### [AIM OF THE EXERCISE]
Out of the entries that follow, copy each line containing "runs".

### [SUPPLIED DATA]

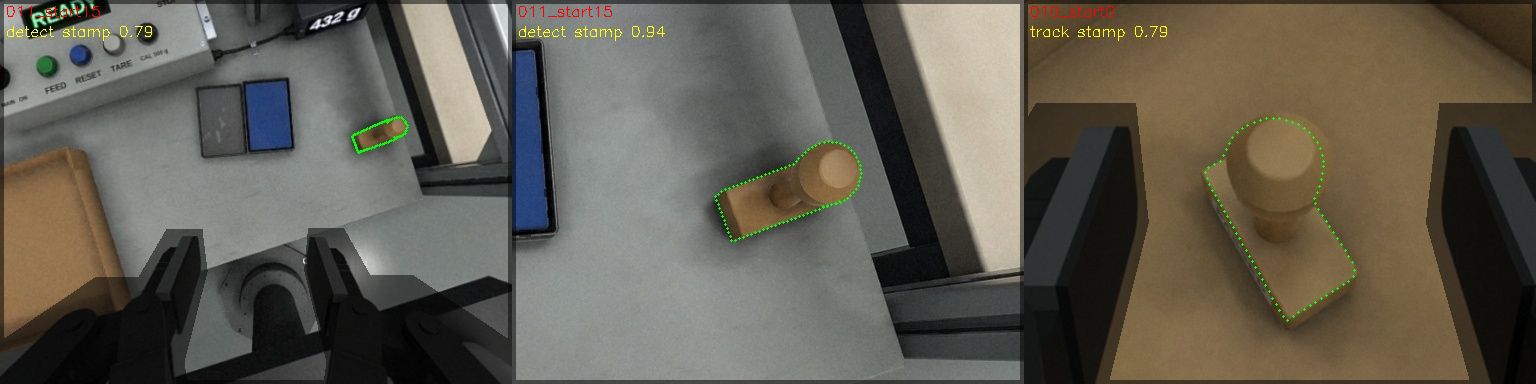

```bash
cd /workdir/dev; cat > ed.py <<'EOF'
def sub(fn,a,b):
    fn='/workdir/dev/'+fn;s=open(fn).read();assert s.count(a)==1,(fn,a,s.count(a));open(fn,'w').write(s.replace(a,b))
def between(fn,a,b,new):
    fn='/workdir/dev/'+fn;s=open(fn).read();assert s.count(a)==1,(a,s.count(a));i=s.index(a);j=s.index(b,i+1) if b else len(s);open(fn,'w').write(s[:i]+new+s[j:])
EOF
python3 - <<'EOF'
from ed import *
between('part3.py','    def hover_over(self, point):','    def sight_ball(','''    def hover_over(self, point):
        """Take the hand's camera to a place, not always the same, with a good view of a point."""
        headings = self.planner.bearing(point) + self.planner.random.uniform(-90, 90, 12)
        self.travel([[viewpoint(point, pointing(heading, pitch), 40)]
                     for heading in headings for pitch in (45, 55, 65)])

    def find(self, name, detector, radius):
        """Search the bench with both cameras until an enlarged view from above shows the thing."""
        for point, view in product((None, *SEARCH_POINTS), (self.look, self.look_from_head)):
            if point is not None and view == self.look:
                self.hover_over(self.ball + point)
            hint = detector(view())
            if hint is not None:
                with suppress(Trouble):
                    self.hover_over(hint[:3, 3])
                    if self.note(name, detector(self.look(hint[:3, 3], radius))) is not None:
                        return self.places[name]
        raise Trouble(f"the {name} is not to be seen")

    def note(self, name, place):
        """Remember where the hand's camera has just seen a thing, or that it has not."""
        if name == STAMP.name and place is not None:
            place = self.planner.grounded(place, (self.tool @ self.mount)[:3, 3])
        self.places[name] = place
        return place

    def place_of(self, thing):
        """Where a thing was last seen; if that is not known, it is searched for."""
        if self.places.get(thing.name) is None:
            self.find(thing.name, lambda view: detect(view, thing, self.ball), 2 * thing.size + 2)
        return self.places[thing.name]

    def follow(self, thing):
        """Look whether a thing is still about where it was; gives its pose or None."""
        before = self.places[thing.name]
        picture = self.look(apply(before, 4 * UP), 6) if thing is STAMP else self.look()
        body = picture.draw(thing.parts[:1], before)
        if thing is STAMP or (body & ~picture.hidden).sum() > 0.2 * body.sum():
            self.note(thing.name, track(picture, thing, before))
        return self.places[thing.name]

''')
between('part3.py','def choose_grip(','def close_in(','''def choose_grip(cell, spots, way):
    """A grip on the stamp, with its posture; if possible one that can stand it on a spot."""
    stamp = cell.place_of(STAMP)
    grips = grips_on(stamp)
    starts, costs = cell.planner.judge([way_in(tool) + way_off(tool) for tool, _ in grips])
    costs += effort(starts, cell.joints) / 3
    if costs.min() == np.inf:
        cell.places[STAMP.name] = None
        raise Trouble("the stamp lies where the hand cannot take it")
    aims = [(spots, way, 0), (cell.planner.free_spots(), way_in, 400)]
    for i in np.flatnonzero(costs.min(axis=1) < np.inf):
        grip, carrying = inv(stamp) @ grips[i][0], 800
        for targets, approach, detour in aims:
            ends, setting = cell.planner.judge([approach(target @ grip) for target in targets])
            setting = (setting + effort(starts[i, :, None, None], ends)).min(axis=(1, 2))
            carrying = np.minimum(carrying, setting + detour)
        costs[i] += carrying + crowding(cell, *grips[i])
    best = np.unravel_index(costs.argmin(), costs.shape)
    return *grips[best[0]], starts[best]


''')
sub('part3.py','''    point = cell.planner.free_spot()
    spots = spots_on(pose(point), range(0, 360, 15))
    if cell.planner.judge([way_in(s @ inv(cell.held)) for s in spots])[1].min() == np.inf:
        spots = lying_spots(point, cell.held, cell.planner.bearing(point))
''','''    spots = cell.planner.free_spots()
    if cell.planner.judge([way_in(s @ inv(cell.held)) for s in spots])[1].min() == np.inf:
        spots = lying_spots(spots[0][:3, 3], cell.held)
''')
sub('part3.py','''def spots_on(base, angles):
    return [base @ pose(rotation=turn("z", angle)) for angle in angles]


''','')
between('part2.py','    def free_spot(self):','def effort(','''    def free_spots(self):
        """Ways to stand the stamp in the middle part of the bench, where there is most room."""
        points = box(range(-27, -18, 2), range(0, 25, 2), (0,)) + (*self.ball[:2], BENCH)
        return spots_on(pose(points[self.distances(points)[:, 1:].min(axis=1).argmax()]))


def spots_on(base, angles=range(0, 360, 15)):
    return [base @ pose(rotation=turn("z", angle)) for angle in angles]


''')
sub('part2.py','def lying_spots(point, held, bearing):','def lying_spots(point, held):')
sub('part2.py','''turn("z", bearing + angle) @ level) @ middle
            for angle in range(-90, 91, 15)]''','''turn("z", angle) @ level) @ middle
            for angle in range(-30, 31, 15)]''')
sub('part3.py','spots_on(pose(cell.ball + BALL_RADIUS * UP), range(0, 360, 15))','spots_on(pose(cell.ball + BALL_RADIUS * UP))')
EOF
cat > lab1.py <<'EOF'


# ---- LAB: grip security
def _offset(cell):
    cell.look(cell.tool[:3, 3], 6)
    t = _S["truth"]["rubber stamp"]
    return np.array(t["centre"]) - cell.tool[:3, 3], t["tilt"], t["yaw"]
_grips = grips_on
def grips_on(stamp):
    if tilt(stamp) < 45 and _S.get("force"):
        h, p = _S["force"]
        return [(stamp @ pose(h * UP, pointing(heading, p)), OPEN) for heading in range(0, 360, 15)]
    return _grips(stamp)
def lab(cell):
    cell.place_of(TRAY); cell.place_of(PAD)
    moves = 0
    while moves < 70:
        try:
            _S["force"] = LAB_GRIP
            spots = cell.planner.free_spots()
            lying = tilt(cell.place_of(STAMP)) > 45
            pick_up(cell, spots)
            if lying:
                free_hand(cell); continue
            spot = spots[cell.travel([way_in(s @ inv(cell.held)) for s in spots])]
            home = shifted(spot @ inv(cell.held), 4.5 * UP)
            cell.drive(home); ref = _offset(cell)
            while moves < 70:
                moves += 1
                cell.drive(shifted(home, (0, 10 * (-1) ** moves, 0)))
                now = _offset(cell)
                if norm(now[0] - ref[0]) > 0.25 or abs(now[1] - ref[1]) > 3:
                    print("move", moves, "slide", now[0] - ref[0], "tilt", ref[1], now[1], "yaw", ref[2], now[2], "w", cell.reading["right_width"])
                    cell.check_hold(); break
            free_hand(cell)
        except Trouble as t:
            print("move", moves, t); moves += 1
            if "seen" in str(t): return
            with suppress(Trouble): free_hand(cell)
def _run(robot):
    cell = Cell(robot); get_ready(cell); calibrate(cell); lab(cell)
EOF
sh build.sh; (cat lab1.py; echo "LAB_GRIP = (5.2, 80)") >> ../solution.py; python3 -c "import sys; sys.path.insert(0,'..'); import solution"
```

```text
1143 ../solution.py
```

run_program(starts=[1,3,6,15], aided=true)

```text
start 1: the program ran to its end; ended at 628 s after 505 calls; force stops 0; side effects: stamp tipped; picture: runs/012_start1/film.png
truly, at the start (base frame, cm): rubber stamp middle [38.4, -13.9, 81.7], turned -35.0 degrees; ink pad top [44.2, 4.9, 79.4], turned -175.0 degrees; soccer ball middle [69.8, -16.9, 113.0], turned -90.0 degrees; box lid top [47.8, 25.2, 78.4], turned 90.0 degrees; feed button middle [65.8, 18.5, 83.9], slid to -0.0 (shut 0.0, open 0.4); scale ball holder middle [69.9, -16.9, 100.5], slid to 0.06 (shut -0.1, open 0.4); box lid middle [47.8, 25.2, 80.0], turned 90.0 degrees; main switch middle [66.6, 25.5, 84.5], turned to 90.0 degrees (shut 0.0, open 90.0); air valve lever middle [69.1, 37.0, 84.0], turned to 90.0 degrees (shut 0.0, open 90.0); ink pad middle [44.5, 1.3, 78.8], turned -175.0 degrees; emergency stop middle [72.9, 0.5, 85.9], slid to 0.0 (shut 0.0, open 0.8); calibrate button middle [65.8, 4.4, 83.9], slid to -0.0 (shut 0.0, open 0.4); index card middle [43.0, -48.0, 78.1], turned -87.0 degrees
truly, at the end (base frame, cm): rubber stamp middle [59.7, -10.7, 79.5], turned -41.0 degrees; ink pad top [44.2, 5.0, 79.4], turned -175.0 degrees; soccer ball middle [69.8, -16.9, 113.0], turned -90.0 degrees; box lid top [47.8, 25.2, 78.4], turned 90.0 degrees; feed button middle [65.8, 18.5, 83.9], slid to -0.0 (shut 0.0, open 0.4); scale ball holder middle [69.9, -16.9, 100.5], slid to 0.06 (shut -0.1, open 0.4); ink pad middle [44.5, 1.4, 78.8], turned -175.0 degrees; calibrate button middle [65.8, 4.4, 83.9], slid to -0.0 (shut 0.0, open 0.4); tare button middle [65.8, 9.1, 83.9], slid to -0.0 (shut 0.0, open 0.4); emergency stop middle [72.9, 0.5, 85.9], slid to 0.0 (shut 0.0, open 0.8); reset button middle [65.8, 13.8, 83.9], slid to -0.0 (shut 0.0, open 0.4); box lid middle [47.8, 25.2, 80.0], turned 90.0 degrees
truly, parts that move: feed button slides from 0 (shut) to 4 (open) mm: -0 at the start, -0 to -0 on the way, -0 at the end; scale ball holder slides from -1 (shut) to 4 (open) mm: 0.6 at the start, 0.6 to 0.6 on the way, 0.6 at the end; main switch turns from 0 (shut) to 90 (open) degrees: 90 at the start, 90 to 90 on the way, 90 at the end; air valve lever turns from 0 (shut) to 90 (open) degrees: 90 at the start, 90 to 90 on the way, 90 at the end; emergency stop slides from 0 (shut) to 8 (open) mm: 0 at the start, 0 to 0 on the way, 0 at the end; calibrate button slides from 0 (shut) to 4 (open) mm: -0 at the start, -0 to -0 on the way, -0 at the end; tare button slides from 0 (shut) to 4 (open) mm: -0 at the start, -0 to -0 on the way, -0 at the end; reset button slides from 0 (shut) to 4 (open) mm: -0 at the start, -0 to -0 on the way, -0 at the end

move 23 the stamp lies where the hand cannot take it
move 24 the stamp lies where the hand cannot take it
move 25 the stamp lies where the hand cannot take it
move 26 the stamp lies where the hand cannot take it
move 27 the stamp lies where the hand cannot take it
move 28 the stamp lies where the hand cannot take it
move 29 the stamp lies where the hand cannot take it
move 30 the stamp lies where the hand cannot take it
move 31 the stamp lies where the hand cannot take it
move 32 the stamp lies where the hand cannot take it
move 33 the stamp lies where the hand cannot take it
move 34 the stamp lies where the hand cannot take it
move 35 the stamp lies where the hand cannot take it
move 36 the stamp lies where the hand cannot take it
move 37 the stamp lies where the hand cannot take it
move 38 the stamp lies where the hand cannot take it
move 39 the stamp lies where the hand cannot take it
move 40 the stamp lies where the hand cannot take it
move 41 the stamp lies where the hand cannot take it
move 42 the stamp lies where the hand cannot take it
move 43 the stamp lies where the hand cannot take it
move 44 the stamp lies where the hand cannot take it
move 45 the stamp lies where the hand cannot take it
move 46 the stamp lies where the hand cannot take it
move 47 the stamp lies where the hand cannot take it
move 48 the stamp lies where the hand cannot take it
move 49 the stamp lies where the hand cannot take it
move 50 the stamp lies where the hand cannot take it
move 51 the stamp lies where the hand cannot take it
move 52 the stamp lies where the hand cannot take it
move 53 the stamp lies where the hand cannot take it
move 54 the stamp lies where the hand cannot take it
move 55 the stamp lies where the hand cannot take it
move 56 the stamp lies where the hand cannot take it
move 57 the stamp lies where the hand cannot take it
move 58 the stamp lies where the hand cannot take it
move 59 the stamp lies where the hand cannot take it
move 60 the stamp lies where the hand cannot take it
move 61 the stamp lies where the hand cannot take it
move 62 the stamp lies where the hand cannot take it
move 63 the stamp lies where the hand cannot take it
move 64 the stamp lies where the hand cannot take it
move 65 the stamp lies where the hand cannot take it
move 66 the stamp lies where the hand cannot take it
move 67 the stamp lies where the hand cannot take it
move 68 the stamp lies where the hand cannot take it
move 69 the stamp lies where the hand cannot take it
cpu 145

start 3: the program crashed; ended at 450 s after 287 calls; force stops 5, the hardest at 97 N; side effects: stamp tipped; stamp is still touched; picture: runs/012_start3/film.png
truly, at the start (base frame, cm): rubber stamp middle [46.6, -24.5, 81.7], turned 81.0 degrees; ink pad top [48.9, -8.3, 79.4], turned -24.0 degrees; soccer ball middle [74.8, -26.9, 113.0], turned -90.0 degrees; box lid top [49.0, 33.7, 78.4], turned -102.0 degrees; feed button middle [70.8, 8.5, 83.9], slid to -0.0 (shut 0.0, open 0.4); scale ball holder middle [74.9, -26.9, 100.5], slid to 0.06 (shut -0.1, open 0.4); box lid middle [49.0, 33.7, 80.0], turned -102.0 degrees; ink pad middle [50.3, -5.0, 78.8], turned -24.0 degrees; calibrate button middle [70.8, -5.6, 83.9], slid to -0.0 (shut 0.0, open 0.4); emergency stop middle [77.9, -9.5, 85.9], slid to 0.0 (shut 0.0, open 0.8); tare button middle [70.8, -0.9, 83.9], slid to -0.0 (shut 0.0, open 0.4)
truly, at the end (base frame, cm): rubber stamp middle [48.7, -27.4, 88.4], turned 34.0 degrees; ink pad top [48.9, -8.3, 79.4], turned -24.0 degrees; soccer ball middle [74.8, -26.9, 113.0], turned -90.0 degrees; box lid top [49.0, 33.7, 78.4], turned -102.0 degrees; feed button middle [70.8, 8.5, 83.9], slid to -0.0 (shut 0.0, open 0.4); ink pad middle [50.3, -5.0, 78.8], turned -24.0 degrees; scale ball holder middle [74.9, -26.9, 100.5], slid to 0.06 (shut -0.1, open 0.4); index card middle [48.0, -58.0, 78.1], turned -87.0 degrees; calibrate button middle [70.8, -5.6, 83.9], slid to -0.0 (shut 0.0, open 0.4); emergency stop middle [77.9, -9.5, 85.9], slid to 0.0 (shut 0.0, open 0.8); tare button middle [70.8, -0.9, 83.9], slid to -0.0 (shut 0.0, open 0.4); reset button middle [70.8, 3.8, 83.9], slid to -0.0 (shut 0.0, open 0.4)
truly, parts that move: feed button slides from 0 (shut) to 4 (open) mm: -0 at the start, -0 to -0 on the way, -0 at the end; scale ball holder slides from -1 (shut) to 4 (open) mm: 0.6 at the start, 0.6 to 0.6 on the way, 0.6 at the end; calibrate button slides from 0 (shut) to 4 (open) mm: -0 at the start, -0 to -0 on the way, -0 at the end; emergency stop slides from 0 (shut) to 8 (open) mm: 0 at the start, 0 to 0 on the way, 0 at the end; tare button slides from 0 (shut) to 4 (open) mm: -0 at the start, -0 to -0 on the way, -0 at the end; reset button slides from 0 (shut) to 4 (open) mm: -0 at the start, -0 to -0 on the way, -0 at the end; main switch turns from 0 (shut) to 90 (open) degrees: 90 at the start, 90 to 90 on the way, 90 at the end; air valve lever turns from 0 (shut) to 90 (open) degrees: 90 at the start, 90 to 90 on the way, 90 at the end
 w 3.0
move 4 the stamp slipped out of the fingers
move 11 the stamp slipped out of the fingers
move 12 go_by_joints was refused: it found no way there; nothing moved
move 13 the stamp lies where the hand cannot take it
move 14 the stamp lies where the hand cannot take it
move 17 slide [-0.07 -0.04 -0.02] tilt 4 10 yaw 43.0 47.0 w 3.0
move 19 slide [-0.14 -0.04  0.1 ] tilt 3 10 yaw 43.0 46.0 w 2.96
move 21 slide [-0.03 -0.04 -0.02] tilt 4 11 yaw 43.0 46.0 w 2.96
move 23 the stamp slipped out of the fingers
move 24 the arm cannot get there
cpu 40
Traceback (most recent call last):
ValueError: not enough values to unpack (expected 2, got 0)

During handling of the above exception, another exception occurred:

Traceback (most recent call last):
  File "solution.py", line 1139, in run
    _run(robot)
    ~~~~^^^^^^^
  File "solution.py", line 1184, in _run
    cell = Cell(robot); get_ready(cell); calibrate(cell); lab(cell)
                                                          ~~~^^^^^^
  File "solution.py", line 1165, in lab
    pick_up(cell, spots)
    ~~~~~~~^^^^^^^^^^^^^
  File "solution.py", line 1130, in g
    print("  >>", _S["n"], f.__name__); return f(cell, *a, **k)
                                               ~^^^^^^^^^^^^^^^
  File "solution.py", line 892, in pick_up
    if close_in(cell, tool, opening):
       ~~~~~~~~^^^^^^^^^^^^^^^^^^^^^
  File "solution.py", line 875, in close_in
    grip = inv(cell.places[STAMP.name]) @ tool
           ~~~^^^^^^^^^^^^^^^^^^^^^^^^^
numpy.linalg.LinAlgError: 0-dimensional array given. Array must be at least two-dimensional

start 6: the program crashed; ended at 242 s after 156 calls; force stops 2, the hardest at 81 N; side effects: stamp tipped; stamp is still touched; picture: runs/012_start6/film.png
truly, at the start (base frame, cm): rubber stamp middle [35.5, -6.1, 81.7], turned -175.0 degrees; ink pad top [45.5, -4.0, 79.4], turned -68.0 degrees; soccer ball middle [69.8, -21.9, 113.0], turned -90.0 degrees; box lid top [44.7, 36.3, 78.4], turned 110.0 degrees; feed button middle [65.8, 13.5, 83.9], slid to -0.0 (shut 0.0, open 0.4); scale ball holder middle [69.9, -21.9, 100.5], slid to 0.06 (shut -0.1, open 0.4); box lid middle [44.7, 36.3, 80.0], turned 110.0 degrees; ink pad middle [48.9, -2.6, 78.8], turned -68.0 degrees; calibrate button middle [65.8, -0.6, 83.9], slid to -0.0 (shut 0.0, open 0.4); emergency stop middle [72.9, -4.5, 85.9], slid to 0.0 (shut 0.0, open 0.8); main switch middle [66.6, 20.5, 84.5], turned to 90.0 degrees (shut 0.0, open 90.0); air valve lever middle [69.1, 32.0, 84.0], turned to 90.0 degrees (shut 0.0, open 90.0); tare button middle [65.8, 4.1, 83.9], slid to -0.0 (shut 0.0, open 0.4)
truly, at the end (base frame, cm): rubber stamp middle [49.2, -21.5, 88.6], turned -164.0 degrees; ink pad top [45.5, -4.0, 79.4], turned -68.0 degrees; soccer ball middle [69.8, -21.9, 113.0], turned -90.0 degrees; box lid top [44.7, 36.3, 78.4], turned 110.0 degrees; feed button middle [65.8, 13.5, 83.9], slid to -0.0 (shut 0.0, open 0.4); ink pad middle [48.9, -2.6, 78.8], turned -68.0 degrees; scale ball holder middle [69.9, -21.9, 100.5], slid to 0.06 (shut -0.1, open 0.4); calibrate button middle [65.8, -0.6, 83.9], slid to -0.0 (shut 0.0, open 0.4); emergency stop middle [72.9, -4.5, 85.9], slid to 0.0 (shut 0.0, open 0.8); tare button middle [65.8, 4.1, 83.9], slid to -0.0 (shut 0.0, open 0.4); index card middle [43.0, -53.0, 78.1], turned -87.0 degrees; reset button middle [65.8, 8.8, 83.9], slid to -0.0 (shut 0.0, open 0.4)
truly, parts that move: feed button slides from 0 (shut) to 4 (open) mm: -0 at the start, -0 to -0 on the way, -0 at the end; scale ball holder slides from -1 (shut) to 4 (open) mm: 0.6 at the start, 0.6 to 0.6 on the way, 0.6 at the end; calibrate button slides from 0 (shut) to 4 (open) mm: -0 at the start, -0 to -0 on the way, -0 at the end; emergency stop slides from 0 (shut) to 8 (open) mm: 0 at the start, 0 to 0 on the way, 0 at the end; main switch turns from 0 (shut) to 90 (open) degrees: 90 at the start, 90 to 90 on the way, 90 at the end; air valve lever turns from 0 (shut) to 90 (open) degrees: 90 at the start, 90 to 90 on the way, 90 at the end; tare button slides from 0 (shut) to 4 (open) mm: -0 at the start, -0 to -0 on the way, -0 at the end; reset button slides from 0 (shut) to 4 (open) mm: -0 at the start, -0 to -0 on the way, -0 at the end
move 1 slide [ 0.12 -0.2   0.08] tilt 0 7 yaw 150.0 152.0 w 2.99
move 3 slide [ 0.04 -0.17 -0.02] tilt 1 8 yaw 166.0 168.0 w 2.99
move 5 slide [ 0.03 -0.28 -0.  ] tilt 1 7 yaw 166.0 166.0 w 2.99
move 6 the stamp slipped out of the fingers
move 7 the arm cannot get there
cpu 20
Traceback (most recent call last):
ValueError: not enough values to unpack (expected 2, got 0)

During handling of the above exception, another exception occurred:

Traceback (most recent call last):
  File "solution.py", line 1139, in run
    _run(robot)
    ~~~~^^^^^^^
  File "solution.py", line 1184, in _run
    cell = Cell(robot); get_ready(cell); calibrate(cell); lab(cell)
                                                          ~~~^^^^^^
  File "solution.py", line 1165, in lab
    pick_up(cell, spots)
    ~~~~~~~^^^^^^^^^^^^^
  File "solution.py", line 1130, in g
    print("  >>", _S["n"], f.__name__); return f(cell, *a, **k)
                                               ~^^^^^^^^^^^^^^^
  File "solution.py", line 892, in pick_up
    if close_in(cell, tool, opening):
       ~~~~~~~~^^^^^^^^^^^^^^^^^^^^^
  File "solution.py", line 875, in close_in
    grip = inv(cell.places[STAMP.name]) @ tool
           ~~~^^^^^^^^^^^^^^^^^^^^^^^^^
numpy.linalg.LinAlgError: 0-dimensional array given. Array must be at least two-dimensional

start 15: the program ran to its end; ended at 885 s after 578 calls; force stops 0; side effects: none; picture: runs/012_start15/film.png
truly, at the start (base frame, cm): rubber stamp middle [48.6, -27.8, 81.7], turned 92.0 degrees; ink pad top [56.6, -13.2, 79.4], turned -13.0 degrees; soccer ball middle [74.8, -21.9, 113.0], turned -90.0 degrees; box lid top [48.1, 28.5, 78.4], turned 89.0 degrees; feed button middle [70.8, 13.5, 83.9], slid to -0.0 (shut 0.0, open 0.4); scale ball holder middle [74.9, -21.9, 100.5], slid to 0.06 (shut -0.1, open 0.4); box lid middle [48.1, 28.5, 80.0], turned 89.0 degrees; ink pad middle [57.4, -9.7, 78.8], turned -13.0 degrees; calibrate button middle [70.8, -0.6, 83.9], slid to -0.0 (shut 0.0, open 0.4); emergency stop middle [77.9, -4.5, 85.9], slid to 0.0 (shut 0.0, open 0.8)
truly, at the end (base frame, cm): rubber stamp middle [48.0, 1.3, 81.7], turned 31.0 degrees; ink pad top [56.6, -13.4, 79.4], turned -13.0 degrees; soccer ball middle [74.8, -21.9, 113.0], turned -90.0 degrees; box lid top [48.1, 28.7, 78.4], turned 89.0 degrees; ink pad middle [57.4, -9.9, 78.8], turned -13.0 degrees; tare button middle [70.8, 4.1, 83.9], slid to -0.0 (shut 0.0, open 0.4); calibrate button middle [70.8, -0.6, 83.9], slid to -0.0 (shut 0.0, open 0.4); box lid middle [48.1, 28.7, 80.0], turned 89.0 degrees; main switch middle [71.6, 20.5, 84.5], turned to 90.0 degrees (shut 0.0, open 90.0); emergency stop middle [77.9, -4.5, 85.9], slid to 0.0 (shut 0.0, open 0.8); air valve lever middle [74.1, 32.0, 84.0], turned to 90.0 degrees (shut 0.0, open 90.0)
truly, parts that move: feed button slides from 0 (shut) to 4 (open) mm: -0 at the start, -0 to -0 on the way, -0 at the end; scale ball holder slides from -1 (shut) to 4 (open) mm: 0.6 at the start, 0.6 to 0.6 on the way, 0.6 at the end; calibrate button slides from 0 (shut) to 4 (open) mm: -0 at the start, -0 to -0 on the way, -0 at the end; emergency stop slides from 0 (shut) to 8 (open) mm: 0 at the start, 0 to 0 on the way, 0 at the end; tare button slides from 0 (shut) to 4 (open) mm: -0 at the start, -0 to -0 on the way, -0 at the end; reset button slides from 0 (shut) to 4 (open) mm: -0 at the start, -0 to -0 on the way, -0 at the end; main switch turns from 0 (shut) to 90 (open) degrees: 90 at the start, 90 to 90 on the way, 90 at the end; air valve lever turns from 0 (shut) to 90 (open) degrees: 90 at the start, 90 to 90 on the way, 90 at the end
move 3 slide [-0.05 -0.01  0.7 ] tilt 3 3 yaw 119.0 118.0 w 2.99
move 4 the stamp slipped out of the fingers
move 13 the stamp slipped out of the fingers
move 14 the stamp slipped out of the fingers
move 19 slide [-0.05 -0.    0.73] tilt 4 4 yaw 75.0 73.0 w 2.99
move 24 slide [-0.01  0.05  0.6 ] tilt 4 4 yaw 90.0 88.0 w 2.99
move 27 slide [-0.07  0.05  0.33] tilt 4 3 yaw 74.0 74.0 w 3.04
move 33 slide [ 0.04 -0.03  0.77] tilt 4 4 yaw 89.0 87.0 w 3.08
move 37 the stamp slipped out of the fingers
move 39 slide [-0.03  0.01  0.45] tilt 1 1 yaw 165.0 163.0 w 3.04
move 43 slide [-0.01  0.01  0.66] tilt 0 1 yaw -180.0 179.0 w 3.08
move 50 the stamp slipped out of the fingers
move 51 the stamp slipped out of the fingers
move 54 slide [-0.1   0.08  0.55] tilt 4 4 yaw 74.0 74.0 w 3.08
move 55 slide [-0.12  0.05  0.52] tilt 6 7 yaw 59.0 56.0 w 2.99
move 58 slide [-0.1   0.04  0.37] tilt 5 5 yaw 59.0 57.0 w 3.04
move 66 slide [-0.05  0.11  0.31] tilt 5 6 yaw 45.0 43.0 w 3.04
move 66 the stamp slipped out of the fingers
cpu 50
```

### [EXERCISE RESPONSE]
start 1: the program ran to its end; ended at 628 s after 505 calls; force stops 0; side effects: stamp tipped; picture: runs/012_start1/film.png
start 3: the program crashed; ended at 450 s after 287 calls; force stops 5, the hardest at 97 N; side effects: stamp tipped; stamp is still touched; picture: runs/012_start3/film.png
start 6: the program crashed; ended at 242 s after 156 calls; force stops 2, the hardest at 81 N; side effects: stamp tipped; stamp is still touched; picture: runs/012_start6/film.png
start 15: the program ran to its end; ended at 885 s after 578 calls; force stops 0; side effects: none; picture: runs/012_start15/film.png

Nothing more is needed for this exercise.